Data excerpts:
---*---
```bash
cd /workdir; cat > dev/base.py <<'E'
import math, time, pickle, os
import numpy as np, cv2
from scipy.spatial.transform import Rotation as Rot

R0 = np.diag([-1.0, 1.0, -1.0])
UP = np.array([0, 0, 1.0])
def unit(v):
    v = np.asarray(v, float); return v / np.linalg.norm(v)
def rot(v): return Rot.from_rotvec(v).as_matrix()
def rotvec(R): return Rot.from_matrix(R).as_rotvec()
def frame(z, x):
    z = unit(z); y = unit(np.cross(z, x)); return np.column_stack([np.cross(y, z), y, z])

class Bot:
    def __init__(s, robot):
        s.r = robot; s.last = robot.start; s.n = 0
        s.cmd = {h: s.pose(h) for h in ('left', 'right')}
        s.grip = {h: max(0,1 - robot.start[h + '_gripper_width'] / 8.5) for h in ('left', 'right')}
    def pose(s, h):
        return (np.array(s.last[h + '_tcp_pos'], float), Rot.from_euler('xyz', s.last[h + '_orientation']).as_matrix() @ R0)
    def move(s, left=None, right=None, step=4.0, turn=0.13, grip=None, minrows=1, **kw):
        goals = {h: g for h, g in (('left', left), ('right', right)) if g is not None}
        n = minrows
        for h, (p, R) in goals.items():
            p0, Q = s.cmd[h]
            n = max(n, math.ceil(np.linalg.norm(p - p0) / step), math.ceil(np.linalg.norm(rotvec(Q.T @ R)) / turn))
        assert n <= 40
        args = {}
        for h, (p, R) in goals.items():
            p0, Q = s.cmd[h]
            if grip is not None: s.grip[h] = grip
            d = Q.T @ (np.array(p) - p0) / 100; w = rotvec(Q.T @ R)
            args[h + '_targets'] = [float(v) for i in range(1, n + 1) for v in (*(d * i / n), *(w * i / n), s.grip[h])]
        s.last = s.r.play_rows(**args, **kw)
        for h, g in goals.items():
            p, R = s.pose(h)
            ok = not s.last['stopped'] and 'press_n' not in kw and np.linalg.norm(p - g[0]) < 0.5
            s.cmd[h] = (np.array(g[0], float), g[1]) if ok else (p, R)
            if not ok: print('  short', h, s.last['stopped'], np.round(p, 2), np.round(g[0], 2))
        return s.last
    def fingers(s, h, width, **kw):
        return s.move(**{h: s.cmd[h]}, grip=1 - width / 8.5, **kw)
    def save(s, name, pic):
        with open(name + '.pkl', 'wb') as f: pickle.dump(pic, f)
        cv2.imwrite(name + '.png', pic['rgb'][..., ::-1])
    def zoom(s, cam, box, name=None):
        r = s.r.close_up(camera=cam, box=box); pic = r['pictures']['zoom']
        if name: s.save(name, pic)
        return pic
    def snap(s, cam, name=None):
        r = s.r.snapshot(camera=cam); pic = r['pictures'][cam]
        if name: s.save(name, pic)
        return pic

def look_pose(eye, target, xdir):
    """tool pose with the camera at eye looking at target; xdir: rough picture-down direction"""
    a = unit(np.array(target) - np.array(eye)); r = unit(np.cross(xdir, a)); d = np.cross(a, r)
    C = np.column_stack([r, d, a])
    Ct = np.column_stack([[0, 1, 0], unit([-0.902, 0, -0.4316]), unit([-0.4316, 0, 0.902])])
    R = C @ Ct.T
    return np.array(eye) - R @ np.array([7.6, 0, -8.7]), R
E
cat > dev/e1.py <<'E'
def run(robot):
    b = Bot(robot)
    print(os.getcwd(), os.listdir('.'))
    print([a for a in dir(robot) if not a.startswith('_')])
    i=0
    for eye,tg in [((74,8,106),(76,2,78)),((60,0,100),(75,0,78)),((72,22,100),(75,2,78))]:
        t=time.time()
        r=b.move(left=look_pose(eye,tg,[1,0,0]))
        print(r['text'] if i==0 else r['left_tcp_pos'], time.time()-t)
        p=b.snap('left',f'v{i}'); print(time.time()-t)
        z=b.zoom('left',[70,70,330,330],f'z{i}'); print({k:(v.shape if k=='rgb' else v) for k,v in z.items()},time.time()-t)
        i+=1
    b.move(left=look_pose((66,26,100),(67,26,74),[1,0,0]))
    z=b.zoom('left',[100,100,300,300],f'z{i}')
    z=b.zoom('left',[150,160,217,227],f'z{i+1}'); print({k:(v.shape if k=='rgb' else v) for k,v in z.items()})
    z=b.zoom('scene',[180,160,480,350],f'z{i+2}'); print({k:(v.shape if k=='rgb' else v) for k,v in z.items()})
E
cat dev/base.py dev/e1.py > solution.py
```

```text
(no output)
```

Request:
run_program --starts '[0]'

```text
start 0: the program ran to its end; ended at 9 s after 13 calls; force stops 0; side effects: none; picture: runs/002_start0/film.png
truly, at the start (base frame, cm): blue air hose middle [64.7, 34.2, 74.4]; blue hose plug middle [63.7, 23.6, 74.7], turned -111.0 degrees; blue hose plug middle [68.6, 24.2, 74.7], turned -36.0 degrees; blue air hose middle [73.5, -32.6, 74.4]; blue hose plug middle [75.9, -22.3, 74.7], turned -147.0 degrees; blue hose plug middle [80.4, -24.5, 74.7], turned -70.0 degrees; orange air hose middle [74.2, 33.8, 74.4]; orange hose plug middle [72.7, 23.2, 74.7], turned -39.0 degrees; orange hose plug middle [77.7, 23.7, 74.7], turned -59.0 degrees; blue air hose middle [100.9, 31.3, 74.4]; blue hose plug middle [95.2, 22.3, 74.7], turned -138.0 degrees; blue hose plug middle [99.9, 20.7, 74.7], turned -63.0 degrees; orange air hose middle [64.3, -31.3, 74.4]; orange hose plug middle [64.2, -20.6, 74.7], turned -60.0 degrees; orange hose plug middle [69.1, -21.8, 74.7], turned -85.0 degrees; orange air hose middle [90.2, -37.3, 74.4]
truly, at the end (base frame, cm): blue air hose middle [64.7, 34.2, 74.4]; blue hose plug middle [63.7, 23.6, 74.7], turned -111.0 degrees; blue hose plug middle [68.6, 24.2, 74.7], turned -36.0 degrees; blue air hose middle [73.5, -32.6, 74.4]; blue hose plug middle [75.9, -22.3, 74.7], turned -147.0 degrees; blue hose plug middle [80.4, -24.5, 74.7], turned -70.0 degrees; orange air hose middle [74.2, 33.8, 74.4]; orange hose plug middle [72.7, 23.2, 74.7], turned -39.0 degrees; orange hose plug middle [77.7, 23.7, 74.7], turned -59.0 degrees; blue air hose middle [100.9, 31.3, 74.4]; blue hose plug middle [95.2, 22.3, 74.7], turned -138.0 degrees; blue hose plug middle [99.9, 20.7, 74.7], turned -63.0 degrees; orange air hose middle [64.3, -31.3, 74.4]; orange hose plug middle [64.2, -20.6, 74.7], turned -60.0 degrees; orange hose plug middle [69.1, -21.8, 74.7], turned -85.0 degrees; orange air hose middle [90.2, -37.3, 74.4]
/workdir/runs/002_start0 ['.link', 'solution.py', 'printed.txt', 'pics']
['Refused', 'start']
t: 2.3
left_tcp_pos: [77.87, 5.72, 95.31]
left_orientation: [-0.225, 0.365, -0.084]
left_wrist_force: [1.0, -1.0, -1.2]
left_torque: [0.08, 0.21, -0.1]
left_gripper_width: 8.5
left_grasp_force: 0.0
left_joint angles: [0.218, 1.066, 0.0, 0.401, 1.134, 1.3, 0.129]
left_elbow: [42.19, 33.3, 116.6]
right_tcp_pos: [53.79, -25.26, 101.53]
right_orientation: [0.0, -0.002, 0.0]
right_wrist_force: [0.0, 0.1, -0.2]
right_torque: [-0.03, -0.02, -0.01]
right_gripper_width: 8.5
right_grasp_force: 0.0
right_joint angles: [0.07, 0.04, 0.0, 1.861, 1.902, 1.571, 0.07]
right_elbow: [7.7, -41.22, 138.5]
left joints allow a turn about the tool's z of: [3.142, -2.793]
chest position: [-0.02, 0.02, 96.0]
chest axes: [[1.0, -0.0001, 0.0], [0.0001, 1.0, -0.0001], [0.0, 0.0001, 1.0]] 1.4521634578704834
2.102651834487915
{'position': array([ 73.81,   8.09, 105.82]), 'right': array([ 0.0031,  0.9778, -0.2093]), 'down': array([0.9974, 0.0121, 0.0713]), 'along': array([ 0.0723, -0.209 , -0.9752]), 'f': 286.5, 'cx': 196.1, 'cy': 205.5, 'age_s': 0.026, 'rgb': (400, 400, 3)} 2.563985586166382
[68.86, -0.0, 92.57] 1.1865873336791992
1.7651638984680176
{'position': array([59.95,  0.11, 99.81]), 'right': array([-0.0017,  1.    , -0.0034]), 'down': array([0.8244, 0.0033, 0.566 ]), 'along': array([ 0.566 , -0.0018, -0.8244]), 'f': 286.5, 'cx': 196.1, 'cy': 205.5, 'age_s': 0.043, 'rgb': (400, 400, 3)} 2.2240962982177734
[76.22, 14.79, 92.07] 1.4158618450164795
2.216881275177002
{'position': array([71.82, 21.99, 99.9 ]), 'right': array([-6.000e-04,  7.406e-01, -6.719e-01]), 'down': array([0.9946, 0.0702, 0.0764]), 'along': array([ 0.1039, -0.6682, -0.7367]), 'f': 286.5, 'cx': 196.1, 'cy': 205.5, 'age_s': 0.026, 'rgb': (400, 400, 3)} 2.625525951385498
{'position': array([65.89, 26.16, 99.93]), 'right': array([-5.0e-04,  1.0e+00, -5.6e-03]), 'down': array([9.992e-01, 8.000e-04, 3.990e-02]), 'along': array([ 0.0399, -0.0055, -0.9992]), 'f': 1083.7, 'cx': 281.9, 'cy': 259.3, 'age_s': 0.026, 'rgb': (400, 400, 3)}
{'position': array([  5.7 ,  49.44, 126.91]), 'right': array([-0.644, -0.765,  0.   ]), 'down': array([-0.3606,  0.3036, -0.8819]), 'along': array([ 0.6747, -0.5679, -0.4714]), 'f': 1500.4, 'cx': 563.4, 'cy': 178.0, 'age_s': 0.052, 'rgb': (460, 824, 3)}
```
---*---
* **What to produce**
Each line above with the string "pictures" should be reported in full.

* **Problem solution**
        r = s.r.close_up(camera=cam, box=box); pic = r['pictures']['zoom']
        r = s.r.snapshot(camera=cam); pic = r['pictures'][cam]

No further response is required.